Губы у нее дрогнули, возникла еле заметная улыбка — как вздох, облегчение, — она отшатнулась в сторону, и из-за ее спины резко обозначился доктор Ефим Исаакович.
Я поднялся, сказал:
— Да.
Сказал, мне показалось, очень твердо, громко — так, что испугались Ваня, Ступак и Парфентьев, услышали мое «да» все больные санатория и еще кто-то дальше, за пределами реки и степи, а в окне колыхнулись, вкось поплыли, мутнея, сосны.
— Согласны? — не понял Ефим Исаакович, приближая ко мне чуткое, фарфоровое ухо.
Я кивнул.
— Поздравляю, дорогой! — Он схватил обеими ручками мою левую, подвернувшуюся ему руку, пожал, похлопал и погладил пальцы. — Рад. Благодарю за смелость. — Он повернулся к сестре, тронул рукав ее халата. — Тоня, переведите этого больного в первую палату.
— Хорошо, — спокойно сказала Антонида, собирая в стопку истории болезни.
Скрипнула, дохнула ветерком дверь, по стеклам метнулся яркий отблеск, и стало тихо. Мне почудилось даже, что я один в палате. Но мои соседи были здесь, каждый сидел на своем стуле, и это, наверное, что-то означало, потому что в обычные дни любой, отговорив с доктором, старался уйти — на веранду, вниз, во двор: «тубики» первой стадии очень подвижный народ.

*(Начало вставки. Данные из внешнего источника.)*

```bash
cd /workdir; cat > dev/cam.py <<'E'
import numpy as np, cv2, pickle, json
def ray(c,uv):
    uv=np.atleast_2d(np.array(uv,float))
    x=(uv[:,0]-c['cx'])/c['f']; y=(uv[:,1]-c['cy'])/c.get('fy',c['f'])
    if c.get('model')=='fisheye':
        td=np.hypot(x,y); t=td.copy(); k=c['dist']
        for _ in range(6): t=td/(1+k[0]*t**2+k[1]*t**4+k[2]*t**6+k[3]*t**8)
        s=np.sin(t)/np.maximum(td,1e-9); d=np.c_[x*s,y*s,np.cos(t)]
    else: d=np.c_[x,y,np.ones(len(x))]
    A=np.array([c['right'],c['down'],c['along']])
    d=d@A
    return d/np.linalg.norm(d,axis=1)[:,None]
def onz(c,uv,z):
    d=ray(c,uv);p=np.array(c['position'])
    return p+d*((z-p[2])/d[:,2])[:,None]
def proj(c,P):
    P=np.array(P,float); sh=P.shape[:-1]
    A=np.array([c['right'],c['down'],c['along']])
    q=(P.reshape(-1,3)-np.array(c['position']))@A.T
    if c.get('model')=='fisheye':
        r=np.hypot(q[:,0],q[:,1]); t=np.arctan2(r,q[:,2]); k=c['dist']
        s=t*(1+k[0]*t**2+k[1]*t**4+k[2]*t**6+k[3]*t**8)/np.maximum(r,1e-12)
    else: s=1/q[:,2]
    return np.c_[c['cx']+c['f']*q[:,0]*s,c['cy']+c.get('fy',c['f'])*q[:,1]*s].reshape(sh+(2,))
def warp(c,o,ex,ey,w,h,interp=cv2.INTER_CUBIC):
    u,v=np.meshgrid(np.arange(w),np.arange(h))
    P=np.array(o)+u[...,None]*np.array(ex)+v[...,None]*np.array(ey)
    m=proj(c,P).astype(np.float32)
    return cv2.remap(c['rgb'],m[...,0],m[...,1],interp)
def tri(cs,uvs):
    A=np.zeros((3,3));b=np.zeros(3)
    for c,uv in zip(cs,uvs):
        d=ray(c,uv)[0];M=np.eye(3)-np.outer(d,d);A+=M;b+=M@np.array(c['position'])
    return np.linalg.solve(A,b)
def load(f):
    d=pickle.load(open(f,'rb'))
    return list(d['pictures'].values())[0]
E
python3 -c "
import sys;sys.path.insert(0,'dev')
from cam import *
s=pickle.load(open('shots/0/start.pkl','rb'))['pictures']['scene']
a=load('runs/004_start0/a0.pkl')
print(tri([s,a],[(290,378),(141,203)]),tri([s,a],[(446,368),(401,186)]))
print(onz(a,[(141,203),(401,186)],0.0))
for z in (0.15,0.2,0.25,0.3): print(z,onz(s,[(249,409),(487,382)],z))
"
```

Ваня встал, зашагал по палате, вороша пятерней белобрысые патлы, остановился возле своей тумбочки, открыл и достал из-за книг, пузырьков и коробок (он любил красивые туалетные принадлежности) плоскую бутылку с винтовой пробкой, когда-то принадлежавшую японскому офицеру квантунской армии. Взболтнул — жидкость в бутылке чисто клекнула, — просмотрел на свет.
— Выпьем?
— Давай. Только немного.
— А вы, ханурики? — Ваня окинул командирским взглядом Семена Ступака и Парфентьева. — За успех дела.
Ступак не обиделся — на фронте он был всего-навсего ефрейтором, — тихо полез в тумбочку за своим стаканом. К тому же кумысный хмель уже начисто улетучился — несильный это напиток. Парфентьев пожевал губами, будто попробовал Ванины слова на вкус, отвернулся, намереваясь выговорить «Не-куль-турь-е!», но, глянув на меня, достал свой стакан.
— Исключительно ради вашего здоровья.
Ваня разлил, дал по конфетке «Ягодка». Выпили. Сунув бутылку в пузырьки и коробки, — за нею зорко проследил Ступак, — Ваня побежал вниз, на пятачок — там уже, наверное, появилась Грета.
Тепло спирта прибавилось к моим тридцати семи и трем десятым, быстро разогрело меня, затуманило. Возникла отчаянность, которой мне так не хватало несколько минут назад, все сделалось нипочем. Припомнились стихи Комарова:
Лучше сразу факелом сгореть,
Чем всю жизнь сгибаться на ветру.
Он сгорел. Почему все-таки не согласился на операцию? Наверное, чувствовал, что не выживет? Ведь Сухломин ошибался, и не раз… А мне теперь нет хода назад. И хорошо. «Лучше сразу…»
Подсел Парфентьев. Его совиные, всегда одинаковые глаза двигались в глазницах, будто их смазали машинным маслом, и щеки слегка закраснелись, как у застарелого алкоголика. Парфентьев хотел говорить, откашлялся.